Even now, Killian isn’t gentle. He doesn’t plow into me the way he did with my pussy, but he fucks me hard and fast, working my ass open with his cock.

His fingers keep toying with my clit, and before I know it, a tidal wave of pleasure is building in my gut and spreading out through the rest of my body.

I try to focus on the parts of this that I don’t like, the fact that I’m so fucking furious at him—but it’s not enough. I topple over the edge, my orgasm cracking through me like a whip, electric and intense. I cry out, the sound echoing in the shower, and Killian groans behind me.

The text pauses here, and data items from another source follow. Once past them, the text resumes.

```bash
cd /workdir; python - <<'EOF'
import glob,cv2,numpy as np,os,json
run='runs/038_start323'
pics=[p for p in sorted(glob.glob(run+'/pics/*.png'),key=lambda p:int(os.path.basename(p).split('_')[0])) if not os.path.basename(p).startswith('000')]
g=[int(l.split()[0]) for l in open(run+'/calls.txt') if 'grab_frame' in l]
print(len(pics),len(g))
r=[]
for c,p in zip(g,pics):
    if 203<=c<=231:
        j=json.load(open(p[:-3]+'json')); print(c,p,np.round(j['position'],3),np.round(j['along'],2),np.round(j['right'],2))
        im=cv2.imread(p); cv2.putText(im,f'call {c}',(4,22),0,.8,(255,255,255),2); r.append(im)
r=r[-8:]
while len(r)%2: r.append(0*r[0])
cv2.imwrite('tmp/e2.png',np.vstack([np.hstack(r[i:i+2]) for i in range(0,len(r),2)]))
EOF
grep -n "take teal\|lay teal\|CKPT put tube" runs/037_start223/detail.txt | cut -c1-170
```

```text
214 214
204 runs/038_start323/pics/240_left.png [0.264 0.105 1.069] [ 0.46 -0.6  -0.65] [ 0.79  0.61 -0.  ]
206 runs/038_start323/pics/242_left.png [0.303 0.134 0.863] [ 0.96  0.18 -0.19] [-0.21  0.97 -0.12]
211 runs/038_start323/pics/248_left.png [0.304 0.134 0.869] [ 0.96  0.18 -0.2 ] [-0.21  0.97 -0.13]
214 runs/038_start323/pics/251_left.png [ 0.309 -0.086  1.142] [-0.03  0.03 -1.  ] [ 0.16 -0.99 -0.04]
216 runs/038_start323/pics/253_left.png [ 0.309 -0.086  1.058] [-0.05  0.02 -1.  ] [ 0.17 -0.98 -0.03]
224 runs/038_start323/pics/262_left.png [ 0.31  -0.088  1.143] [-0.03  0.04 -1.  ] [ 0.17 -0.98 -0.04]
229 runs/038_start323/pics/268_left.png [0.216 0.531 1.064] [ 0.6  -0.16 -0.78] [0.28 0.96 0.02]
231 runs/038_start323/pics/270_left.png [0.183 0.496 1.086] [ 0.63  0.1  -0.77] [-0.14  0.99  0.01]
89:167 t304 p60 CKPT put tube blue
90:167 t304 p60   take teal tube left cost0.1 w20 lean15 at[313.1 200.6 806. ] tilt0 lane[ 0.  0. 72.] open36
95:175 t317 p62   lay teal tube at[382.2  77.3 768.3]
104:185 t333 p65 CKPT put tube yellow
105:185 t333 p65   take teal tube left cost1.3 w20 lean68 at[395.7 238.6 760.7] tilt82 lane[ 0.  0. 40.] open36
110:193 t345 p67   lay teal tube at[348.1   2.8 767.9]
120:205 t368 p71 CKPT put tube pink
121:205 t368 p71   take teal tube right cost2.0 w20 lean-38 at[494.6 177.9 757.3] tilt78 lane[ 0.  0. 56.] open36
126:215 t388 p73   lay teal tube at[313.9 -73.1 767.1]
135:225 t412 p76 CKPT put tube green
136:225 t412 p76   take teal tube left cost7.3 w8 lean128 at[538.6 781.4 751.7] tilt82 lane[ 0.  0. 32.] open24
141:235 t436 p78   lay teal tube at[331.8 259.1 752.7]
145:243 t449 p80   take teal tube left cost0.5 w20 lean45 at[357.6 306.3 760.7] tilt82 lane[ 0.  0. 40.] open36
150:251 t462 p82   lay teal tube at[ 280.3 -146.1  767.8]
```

“You’re so fucking tight,” he hisses. “So good for me.”

He pounds into me a few more times before he stills, his cock jerking as he floods my ass with cum. That sensation is foreign too, and I’m shaking all over from it.

When he finally pulls out of me, I feel limp and boneless. I nearly crumple right to the bottom of the shower floor, but Killian’s hands are there, straightening me up and turning me toward him.

Concern flashes across his darkly handsome features as soon as he sees my face, and for a second, I don’t know why. Then my breath hitches, and I realize it’s because I’m crying.

Tears spill down my face, and I can’t stop them. My chest feels too full.

“Siren…” Killian looks stricken, his usually impassive face tightening with worry. “You should have used your safe word.”

I swallow hard, more tears leaking from my eyes. “I didn’t want to.”

Killian cradles my face in both hands, swiping the tears away gently. He drops his head, tilting my chin up.

For a heart wrenching second, I think he might actually kiss me. Despite all the things we’ve done together, he’s never done that before, and I don’t think I could take the first time it happens being right now.

So I take a step back, putting some space between us.

“Thank you,” I rasp. “For getting me out of my own head. I needed that.”

Before he can say anything else, I slip out of the shower and head to my room, wrapping a towel around myself as I go.

I close the door firmly, trying to block out everything. I need to get my shit together. I told myself I wasn’t going to fall to pieces over these guys and the shit they’re trying to pull, and I need to stick to that vow.

I have to.

But it’s harder than I thought.

I take deep breaths, pressing the heels of my hands against my closed eyes until I see stars in the darkness.

“Get it together,” I mutter to myself. “You don’t have a choice. Hold it the fuck together, Quinn.”

I stay like that until I feel a bit steadier, focusing on my breathing. When the urge to cry has passed, I yank open my dresser and start getting dressed. I’m not ready to go back downstairs and see if Nico and Atlas have come home yet, but I feel more steady than I did before, which is something.

A few minutes later, there’s a knock on the door. My shoulders immediately tense, certain it’s Killian coming to check on me.

I take another deep breath as I go to open it, already shaking my head and trying to put a smile on my face.

“I’m fine,” I say. “I was just feeling a little stressed out because of?—”

I break off when I realize that it’s not Killian after all. It’s Atlas, his expression excited and serious.

“We’ve got movement,” he tells me. “Silas is at the pawn shop.”